South Australian School and Services for Vision Impaired leads nation in support for students in schools across state

South Australian School for Vision Impaired was a specialist school for legally-blind children with less than 6/60 vision or severe field restriction. Its services extended state-wide with advisory teachers supporting schools having students with less than 6/18 vision in their better eye corrected.
Images courtesy South Australian School and Services for Vision Impaired
South Australian School and Services for Vision Impaired became based at a specialist primary school for the legally blind at Park Home in Adelaide – the only state government-funded school of its kind in Australia.
In 1970, the South Australian government took over running Townsend House Schools for Deaf and Blind Children at the seaside suburb of Brighton, where residential care was also provided for the children.
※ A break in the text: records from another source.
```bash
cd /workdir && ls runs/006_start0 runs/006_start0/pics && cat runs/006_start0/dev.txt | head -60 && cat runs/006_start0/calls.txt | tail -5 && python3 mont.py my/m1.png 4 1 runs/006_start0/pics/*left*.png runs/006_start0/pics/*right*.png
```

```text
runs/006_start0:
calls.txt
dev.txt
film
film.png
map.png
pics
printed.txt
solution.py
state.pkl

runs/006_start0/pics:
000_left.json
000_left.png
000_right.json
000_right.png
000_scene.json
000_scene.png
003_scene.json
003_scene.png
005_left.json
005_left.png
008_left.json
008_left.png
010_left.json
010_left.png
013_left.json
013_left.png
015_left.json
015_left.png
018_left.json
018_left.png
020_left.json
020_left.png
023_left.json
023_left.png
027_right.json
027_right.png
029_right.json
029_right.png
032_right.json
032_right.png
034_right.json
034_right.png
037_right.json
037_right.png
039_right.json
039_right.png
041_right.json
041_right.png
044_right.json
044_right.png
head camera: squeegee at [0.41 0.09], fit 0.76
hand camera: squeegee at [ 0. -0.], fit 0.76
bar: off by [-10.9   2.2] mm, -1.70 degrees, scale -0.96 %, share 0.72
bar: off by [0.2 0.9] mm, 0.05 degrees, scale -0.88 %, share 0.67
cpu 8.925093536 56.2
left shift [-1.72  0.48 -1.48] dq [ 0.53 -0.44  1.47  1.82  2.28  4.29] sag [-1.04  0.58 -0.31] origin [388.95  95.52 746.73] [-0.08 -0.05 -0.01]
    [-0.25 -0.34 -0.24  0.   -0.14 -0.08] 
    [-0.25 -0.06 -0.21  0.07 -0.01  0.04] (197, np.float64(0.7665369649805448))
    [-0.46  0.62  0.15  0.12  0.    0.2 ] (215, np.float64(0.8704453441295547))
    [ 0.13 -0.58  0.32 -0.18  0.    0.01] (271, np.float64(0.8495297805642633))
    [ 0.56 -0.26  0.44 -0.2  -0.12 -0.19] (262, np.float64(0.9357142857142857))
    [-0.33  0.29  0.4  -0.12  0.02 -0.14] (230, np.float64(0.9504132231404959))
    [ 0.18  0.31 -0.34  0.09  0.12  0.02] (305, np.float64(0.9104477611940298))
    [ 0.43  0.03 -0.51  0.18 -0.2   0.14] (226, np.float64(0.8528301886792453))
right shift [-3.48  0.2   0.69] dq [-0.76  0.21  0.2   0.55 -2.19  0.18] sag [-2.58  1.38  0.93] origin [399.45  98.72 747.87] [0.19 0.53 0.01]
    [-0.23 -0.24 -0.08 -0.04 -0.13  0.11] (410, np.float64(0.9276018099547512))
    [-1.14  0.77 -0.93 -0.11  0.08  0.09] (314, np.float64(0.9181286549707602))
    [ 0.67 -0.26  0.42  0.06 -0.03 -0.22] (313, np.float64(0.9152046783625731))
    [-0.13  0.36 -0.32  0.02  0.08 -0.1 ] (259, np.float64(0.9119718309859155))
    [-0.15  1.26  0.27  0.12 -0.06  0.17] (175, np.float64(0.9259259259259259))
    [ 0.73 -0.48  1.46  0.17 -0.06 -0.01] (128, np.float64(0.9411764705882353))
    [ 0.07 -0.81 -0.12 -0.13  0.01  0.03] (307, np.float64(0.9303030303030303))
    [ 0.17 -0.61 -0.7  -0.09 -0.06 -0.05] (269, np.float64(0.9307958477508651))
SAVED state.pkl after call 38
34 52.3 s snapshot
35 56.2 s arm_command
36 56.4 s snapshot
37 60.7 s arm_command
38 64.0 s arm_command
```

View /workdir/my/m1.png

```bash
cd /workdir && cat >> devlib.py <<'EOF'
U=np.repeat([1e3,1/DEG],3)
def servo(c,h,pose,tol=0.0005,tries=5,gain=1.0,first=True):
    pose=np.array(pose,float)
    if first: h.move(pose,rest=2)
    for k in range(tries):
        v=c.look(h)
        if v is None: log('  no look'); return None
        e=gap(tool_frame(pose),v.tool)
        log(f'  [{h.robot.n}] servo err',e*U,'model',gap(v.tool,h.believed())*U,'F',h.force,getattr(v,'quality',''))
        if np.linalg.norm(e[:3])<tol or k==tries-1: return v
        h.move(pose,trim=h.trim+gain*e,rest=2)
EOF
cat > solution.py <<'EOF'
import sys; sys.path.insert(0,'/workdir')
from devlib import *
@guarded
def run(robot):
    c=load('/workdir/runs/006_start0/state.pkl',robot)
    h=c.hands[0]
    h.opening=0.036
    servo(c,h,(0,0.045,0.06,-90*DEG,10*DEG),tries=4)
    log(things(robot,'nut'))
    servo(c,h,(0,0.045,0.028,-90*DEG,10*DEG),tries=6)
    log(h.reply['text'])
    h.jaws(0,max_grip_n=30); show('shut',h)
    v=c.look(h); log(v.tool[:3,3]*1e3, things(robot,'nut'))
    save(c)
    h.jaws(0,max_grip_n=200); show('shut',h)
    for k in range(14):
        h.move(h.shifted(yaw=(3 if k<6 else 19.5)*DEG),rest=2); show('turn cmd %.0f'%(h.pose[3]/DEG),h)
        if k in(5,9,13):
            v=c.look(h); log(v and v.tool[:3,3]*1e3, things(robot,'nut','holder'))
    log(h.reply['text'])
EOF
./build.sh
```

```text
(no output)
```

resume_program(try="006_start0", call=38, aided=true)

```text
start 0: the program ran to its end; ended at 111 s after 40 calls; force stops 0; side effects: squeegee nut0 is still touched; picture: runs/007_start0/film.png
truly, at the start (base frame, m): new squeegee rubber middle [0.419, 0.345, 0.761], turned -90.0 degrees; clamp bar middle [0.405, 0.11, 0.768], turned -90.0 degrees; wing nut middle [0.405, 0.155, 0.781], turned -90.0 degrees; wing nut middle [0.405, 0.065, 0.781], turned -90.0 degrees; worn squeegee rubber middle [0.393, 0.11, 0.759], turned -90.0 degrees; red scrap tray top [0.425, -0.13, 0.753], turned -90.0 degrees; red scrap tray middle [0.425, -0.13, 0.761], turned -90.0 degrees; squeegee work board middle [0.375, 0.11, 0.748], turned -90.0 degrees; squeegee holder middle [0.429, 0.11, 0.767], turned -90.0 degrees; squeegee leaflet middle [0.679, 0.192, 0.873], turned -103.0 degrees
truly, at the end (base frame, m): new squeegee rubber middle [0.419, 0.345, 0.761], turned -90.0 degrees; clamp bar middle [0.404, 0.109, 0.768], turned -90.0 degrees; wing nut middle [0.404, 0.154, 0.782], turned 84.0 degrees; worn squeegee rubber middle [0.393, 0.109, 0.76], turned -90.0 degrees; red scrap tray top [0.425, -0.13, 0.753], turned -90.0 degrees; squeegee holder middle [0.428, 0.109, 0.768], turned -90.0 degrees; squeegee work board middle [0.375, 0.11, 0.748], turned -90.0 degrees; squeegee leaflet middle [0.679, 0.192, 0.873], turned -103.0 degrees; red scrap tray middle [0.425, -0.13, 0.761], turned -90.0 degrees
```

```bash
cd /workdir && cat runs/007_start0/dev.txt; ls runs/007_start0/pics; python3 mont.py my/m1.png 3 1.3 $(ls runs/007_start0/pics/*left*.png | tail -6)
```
When the government’s South Australian Schools for Deaf and Blind Children were created, the residential remained as Townsend House for Deaf and Blind Children.
The government education departments South Australian School for Vision Impaired shared the campus at Park Holme from 2004 with Ascot Park Primary School and Kilparrin Teaching and Assessment School and Service for children up to five years of age who had sight, hearing and added disabilities.
South Australian School for Vision Impaired was a specialist school for legally-blind children with less than 6/60 vision or severe field restriction, who needed to access the expanded core curriculum for students with vision impairment. Its name was changed in 2022 to South Australian School and Services for Vision Impaired, reflecting its wider state-wide role with advisory teachers supporting students with less than 6/18 vision in their better eye corrected in other government and non-government mainstream schools.
Among those schools was Reception-to-Year 12 Charles Campbell Collegem in Adelaide northeast suburbs, with Australia’s only vision-support programme of its type for high school students with vision impairment. The services for vision impaired included accessible format production unit for braille and accessible resources and specialist resources including software, hardware and technology.
The range of activities South Australian School and Services for Vision Impaired included:
* In the Nest collaboration with Kilparrin Learning and Assessment School, a musical story commissioned by Connecting the Dots in Music to provide inspiring thematic material for young people to create their own artistic responses and performances.
* Star Stories: A celebration of choreography, dance and music with First Nations dance and teaching artist Adrianne Semmens and funded by the City of Marion.
* Students across South Australia attended a three-day course learning braille music.
• High school students across South Australia attended the three-day camp for specialist blind sports and meet and hear from elite blind sporting athletes.
• Access Technology and Orientation and Mobility camp.
• Early Intervention group developed some best practice for supporting children and families developing education strategies, culminating in a tactile Teddies day.